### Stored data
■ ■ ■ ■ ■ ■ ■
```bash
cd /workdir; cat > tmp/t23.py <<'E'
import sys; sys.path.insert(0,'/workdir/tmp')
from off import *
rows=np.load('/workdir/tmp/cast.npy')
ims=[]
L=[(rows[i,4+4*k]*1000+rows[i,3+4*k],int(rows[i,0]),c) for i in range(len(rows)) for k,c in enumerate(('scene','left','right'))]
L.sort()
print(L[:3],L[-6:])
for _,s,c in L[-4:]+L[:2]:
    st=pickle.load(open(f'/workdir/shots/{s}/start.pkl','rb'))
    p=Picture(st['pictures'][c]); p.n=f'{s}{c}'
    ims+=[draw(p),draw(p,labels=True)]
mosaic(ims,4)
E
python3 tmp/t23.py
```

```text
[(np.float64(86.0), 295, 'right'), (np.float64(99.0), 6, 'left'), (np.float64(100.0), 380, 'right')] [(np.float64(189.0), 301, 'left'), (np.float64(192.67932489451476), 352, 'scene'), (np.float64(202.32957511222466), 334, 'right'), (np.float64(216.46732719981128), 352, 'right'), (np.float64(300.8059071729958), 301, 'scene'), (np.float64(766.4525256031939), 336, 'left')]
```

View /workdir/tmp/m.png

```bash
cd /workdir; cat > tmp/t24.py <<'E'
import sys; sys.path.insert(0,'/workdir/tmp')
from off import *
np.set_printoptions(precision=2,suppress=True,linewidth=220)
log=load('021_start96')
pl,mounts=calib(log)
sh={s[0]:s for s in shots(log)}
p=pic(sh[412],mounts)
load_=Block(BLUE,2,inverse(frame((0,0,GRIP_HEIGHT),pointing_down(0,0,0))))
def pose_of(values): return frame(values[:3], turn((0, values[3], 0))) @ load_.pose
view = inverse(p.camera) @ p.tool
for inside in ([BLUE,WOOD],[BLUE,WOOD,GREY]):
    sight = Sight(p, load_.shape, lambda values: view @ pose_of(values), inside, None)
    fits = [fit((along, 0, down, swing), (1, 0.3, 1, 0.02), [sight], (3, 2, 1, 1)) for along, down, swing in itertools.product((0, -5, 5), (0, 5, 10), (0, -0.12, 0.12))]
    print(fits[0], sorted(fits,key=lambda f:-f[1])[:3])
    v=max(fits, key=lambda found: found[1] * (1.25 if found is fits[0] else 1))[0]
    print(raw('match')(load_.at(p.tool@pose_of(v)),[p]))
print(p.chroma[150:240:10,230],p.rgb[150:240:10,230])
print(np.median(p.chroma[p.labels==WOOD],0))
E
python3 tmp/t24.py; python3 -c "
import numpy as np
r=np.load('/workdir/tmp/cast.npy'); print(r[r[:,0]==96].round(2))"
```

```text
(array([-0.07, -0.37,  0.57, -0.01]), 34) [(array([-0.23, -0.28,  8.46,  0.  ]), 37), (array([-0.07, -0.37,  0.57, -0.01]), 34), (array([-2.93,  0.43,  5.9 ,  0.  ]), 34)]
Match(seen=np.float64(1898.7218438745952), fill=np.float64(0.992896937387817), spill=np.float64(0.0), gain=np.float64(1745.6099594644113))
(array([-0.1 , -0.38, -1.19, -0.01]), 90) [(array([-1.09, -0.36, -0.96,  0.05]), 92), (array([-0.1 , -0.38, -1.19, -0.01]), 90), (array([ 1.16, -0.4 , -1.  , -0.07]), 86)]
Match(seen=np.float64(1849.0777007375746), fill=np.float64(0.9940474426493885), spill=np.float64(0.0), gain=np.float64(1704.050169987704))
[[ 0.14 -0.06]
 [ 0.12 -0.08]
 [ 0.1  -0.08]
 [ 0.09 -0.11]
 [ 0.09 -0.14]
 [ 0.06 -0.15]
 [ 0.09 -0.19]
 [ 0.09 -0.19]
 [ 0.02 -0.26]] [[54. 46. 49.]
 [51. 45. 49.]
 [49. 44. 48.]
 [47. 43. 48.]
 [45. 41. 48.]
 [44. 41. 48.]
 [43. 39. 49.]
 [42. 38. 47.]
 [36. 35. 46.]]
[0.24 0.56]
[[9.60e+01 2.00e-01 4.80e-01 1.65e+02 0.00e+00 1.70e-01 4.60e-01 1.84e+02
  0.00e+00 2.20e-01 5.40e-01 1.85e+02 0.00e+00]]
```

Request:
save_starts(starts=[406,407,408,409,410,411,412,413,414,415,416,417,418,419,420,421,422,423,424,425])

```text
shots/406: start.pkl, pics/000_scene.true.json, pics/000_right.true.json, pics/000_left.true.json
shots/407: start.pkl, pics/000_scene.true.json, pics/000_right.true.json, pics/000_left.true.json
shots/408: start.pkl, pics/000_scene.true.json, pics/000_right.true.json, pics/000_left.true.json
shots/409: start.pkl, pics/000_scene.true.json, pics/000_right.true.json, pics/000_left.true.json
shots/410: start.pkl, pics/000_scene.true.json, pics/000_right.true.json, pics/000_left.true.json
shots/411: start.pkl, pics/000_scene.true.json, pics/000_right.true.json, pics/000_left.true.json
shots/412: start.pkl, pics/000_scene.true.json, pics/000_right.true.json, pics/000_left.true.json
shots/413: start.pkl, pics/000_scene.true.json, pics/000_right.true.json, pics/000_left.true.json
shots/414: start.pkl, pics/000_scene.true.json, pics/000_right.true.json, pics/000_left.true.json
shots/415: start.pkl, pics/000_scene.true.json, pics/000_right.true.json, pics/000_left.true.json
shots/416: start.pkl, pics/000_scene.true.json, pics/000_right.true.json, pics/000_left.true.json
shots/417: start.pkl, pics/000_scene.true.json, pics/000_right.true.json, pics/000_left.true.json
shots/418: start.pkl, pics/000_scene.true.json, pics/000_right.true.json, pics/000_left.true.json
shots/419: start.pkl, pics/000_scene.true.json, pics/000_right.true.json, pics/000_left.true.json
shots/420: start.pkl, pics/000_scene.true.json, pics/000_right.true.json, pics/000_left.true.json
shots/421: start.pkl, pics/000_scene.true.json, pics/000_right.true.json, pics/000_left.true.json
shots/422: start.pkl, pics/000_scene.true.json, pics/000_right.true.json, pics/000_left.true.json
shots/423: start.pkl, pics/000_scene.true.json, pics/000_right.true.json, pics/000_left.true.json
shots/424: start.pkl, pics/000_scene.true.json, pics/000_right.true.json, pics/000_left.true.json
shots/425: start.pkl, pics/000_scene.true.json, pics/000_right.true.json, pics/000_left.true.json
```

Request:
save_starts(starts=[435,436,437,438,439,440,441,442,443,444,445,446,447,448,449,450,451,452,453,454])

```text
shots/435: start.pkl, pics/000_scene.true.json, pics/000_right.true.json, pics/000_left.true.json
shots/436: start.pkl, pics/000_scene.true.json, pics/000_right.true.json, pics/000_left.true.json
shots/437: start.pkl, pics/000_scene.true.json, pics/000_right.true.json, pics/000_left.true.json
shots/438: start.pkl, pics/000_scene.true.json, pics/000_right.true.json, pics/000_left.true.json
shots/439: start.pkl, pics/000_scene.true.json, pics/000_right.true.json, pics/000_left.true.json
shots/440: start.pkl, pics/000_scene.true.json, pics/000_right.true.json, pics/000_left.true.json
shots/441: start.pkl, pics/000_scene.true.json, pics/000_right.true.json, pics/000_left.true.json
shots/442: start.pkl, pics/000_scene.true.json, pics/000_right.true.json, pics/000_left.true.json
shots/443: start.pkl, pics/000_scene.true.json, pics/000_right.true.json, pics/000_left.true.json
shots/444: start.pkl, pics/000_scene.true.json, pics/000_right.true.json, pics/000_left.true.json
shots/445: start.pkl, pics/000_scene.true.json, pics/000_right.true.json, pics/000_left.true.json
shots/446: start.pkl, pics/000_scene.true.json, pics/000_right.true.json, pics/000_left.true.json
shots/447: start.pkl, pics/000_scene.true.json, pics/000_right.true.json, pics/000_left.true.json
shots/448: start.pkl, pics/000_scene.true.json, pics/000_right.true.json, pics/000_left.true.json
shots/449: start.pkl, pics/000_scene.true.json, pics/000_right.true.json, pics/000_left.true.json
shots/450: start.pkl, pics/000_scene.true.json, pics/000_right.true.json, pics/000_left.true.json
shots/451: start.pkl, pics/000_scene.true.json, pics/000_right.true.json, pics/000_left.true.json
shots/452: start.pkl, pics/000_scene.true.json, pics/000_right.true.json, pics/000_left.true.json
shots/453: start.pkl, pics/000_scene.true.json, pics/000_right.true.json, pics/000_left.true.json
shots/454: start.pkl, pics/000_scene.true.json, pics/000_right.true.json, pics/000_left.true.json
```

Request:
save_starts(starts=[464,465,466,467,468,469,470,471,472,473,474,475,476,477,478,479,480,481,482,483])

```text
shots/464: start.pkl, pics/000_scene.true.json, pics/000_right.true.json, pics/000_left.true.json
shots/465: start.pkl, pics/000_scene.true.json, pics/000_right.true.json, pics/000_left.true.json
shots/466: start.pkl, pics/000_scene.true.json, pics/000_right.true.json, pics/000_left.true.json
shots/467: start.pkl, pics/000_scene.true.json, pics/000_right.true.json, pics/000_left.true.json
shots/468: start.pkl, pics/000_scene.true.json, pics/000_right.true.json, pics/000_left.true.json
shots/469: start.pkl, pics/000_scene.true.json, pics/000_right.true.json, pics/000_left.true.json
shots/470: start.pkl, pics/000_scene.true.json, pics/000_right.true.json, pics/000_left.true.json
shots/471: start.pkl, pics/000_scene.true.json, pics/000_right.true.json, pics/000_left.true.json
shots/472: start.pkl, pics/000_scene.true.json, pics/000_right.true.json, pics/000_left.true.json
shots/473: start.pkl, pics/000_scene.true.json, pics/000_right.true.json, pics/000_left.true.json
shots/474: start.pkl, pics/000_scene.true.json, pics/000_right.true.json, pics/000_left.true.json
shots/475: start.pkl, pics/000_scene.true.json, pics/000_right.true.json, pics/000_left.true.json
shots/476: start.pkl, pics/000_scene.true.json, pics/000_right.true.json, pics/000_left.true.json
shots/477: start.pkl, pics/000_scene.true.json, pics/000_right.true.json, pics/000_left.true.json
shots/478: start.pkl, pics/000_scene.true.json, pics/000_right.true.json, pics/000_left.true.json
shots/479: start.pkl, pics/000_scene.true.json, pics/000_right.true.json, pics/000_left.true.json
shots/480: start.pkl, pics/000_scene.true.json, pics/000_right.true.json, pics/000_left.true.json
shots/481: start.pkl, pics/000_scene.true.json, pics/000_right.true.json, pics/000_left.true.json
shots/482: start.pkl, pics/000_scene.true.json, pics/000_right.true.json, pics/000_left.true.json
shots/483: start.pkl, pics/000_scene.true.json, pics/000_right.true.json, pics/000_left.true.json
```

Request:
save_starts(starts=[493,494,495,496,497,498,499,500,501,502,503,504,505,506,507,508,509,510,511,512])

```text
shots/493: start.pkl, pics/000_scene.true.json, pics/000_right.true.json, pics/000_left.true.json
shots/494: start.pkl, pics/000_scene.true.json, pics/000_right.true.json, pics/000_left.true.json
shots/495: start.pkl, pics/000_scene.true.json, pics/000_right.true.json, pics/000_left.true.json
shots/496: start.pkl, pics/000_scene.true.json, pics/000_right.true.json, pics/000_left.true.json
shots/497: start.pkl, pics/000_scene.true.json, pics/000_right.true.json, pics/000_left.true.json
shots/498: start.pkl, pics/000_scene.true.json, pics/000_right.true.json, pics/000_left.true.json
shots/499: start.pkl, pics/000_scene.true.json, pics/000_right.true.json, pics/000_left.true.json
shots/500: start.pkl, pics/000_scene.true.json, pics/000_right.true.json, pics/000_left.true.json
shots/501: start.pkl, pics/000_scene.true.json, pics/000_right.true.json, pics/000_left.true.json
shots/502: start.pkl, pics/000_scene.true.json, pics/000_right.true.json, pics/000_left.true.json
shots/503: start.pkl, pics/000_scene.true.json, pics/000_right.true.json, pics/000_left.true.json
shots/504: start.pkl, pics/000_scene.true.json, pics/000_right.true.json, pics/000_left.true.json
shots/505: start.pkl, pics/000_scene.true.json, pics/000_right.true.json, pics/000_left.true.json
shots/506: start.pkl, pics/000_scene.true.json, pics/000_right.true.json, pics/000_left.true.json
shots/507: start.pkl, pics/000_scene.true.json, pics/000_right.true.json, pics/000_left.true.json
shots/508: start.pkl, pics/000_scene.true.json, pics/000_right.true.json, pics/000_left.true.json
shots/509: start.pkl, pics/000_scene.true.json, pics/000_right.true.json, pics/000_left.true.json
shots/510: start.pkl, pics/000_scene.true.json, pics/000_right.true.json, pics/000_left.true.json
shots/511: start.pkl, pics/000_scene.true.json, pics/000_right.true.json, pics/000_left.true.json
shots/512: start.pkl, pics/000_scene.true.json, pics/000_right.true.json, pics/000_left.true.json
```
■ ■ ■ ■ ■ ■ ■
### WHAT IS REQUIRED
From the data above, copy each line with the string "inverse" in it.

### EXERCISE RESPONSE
load_=Block(BLUE,2,inverse(frame((0,0,GRIP_HEIGHT),pointing_down(0,0,0))))
view = inverse(p.camera) @ p.tool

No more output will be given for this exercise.